I'll come to the opening track in a minute but overall the second half of the album is the stronger and things begin to pick up in quality with the slow groove of ''Bretagna''. This song features poetic lyrics of history and legends, of mysteries and heroes. The translation from the Italian doesn't do the original words justice but the general vibe I get here is of a traveller led by some mysterious force to return to his beloved Brittany. Flute and synthesizer are well to the fore as Maury sings of ''Those sloping rocks of time'' and ''The white houses and harbours of a northern landscape.''

''Il Cielo Diviso'' (The Divided Sky) is a beautifully melodic track featuring saxophone and organ. There's a sense of marital strife in this song: ''Years together, the good old days, now everything is washed away''. The sky symbolises the relationship break-up of the protagonist and his lover; although they still eat and sleep together he sings of how ''Even the sky is divided between us.'' Other highlights on the album include the funk of ''Mangiare nella Merda'', and ''Risiko sul Golfo'' which finds the band in somewhat heavier mood.

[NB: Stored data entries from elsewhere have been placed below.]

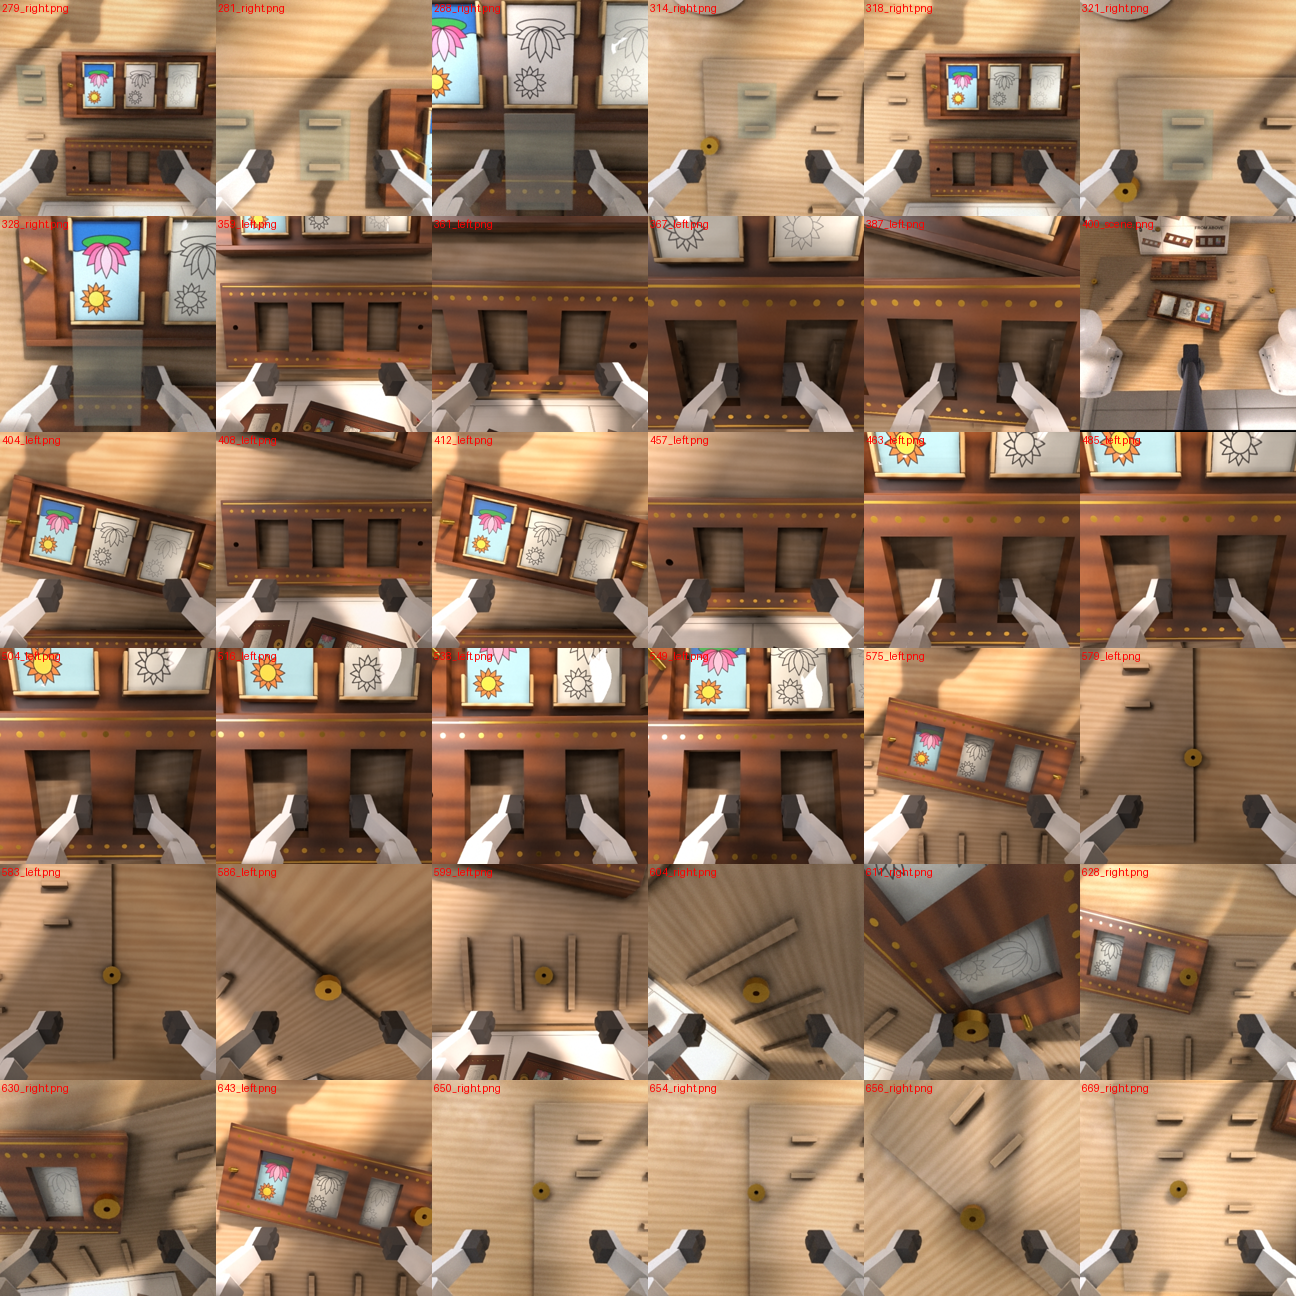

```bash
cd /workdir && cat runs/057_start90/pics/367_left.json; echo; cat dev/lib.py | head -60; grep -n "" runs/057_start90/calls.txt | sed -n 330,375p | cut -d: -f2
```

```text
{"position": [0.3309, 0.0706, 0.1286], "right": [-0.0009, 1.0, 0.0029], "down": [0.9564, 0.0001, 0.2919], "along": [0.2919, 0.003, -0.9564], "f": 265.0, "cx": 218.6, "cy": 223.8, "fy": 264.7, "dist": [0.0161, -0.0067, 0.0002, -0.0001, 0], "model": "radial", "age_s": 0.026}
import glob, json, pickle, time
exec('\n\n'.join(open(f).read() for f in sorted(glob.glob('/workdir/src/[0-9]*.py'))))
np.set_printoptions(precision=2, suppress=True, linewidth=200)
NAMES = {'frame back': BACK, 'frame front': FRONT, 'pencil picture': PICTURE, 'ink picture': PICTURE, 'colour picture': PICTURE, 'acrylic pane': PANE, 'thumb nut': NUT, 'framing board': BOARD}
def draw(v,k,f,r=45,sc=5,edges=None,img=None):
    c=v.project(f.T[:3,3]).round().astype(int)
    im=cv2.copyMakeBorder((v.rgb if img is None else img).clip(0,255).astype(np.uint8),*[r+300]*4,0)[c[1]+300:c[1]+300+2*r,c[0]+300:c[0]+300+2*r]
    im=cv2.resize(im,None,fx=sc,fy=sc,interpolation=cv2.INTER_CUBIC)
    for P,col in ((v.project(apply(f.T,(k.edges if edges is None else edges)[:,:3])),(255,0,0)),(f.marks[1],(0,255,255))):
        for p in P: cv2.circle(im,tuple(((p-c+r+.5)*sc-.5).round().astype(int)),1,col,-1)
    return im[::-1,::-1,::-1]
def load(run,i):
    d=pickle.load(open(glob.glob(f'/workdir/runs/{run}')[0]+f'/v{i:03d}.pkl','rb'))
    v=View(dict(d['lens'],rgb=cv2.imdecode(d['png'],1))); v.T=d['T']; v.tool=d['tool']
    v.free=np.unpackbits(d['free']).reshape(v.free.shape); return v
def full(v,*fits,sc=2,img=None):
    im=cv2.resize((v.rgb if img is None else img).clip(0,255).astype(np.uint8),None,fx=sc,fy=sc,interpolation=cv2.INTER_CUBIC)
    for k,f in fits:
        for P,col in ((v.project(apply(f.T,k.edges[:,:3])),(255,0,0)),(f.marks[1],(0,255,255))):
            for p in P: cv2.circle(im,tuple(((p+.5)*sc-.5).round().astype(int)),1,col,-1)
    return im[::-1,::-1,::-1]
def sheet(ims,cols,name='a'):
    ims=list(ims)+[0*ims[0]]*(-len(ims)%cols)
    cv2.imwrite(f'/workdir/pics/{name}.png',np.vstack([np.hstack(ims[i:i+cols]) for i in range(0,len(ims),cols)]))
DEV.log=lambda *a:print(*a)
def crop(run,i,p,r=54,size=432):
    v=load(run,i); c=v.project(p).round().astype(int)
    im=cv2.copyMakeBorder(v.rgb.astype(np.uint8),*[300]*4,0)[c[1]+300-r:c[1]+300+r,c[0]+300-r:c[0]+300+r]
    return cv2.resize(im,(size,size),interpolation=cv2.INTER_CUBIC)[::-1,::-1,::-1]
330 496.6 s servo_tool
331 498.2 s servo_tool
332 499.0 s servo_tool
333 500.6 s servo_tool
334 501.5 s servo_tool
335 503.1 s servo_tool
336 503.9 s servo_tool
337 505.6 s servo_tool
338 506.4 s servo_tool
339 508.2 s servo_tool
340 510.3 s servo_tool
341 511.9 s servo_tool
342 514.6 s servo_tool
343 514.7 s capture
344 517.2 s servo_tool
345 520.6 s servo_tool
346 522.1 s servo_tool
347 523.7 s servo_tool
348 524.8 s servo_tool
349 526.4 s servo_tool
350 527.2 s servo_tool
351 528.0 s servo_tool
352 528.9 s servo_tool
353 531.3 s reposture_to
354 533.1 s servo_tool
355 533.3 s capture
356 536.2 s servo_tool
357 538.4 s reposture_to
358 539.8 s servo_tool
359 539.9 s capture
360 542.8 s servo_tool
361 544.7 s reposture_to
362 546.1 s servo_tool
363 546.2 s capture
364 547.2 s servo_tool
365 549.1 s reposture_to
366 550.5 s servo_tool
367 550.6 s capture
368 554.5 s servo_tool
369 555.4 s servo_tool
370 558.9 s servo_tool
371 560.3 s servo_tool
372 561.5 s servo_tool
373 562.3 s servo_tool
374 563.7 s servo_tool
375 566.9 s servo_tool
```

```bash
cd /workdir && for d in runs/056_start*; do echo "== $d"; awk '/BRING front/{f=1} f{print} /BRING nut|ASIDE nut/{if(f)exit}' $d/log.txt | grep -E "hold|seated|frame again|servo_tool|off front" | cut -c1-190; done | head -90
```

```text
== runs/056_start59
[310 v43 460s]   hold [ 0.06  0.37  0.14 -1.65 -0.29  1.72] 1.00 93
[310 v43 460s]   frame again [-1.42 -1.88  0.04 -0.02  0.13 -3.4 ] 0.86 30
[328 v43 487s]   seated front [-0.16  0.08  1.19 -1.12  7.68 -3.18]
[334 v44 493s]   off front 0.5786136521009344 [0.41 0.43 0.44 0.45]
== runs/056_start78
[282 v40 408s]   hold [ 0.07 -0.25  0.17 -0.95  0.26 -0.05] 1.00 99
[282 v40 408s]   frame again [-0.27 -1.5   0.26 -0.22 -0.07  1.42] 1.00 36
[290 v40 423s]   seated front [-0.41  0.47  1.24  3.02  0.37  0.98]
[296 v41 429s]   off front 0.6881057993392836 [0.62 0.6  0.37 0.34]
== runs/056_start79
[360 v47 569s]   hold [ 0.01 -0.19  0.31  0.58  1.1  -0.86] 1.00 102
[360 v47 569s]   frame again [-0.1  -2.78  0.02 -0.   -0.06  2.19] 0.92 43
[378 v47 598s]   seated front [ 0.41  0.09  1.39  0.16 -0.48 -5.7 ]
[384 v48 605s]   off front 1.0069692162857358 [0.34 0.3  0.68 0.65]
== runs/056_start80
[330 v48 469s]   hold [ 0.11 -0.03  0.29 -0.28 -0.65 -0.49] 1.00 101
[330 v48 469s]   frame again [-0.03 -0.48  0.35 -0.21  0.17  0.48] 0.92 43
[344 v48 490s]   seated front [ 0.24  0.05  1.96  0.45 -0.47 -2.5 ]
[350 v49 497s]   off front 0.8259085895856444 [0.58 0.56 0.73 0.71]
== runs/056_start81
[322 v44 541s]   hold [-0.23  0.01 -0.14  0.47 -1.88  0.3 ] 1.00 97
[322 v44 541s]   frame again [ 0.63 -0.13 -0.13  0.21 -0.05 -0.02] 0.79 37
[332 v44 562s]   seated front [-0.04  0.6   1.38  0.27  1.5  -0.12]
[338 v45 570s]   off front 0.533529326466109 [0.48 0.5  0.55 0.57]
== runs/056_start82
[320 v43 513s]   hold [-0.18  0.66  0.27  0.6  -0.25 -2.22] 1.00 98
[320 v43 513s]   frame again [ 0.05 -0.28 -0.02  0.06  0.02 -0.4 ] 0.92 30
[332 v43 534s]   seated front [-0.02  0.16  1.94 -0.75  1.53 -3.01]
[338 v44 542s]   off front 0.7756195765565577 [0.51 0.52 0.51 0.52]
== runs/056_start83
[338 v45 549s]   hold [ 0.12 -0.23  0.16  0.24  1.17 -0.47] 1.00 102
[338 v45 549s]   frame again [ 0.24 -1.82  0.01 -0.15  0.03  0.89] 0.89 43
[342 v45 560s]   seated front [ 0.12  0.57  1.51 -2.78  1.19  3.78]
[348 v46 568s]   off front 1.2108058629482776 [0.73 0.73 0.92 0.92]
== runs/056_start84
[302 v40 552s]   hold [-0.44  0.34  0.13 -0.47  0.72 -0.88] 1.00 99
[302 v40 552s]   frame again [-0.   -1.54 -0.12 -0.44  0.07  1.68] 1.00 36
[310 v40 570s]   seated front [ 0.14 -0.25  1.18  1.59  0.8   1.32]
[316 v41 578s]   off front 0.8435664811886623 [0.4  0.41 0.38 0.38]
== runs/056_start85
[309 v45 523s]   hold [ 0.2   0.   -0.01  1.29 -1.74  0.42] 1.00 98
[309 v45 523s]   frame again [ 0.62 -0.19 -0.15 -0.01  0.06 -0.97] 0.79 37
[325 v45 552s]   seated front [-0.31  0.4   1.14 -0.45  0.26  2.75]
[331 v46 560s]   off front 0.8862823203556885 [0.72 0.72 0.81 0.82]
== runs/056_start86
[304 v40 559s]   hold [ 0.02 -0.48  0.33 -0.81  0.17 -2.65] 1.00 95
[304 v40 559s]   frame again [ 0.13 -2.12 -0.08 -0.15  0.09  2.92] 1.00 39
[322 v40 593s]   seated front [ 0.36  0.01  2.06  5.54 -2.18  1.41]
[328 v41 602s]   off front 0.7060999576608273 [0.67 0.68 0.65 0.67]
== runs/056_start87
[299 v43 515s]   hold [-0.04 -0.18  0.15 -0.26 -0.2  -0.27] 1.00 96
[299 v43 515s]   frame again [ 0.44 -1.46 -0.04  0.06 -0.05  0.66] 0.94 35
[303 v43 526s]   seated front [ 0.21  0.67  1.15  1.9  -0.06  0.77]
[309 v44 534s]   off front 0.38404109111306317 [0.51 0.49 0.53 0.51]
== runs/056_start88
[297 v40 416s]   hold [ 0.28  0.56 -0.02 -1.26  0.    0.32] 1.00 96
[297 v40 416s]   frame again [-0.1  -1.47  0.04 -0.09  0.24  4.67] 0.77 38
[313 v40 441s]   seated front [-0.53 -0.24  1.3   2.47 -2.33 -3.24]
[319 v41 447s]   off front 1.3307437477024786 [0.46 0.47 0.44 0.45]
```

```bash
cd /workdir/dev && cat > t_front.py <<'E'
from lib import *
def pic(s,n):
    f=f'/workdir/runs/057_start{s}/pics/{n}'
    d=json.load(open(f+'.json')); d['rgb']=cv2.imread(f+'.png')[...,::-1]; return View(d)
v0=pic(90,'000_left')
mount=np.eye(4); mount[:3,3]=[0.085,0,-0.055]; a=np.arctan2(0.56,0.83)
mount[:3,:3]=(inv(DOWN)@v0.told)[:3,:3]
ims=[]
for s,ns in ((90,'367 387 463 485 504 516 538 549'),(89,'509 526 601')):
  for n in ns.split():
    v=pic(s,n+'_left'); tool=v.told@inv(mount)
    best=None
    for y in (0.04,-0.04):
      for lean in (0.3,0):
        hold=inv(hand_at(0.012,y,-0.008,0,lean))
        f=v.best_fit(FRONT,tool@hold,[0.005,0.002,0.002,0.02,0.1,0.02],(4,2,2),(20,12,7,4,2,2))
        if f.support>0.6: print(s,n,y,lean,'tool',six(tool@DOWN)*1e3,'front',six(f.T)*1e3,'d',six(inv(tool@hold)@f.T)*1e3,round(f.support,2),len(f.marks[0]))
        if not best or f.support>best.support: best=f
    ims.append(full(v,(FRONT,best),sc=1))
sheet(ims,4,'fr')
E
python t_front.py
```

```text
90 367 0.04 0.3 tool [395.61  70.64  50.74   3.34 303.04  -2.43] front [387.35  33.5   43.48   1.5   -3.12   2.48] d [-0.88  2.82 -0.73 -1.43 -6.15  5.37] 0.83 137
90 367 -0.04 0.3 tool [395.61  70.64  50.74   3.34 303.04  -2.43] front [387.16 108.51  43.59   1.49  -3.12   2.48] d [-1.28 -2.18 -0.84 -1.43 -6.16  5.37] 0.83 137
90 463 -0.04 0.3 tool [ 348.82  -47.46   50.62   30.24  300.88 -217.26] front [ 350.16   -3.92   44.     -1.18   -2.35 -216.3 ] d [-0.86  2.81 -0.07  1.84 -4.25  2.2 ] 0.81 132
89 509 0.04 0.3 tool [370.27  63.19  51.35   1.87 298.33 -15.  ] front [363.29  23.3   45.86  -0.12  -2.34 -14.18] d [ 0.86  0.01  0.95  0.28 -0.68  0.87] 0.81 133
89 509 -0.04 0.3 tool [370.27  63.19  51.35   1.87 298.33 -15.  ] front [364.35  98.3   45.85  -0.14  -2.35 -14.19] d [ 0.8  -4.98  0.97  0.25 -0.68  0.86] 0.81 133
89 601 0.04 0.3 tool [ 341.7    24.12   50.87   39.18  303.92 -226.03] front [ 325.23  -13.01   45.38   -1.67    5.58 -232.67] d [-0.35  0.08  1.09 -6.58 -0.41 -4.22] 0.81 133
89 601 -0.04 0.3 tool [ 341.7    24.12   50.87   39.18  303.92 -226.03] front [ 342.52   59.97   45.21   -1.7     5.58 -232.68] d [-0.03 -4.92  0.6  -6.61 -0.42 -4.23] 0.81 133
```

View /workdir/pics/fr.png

The lovely cover layout and artwork were done by Maury himself and consist of a foldout booklet with all Italian lyrics. The painting features the silhouette of a couple sitting together atop a ziggurat, a terraced step pyramid with a flat top. The construction of ziggurats was one feature of the scientific revolution that occurred in the ancient Near East and they were believed to be the dwelling places of the gods. Which brings me to that opening song I mentioned above.

''Ziqqurat'' is a 10-minute love song inspired by the architecture and culture of the city-states of Mesopotamia: ''No marks I scratch, like the Sumerian tablets, will outlive our own history.'' It begins in mysterious and exotic mood with flute, percussion and spacey guitar. A male voice wailing in the background makes it sound like an incantation and I can picture the temple-priests burning the carcasses of sacrificial animals on the summit of the ziggurat, where heaven and earth were said to meet. After the 2-minute mark the main guitar riff kicks in like an ancient Babylonian warrior smiting an enemy. The riff signifies the power of the ziggurat but then sounds like a lamentation when the protagonist sings of his love that is lost like a scattered dynasty: ''The more your lips are closed, the farther I am from you.'' The dual focus of the song is the spiritual bridge between the divine and the human, and the personal anguish of someone consumed with passion and the choice between life and death: ''Why don't you talk? Your silence is killing me!'' The protagonist pleads to no avail and ultimately crosses the threshold from the known to the unknown: ''I wish that after many years an archaeologist at your house will discover my letters, like the clay tablets of Chaldea.'' Epic stuff!

This release isn't on the same level as the band's excellent ''(Ec)citazioni Neoclassische'' but if you enjoy that album then you'll probably want this one for the wonderful title-track alone.